Rayburn’s treatment consists of a lot of IV infusions, antibiotics and other substances to help fight toxins. Rayburn said she feels like she’s made a 50% to 60% recovery, but there’s still a long way to go – about another two months of treatment.
And costs are creating another major obstacle for the family. Rayburn estimates about $250,000 has been spent since January, and it’s going to take another $100,000 to $150,000 to fully recover. In the U.S., health insurance covers only 28 days of antibiotic treatment.
“People all over the country are going bankrupt treating this disease,” Rayburn said.

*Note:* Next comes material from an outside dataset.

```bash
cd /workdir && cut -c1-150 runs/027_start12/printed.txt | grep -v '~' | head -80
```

The family has created a GoFundMe page to help cover costs. As of Monday afternoon, the effort had raised more than $9,000. A fundraiser will also take place from 6 to 10 p.m. Wednesday at The New Sheridan Hotel in Telluride.
Approaching the one-year mark since giving birth to her first child, and then getting sick, Rayburn said she’s keeping positive, fighting to get healthy again so she can care for her child.
“I was just so grief-stricken, and still am, because I feel like I missed some of the most precious moments of my daughter’s life,” she said.
But there is some silver lining. Rayburn said she hopes her own experience will help educate other people who are sick and may have Lyme disease.
“Since getting ill, there was only an abyss of darkness in my mind as my body was being ravaged,” she said. “I want others who may be suffering to know that they, too, can overcome this with appropriate treatment and resources; and knowing what the problem is, is the first step.”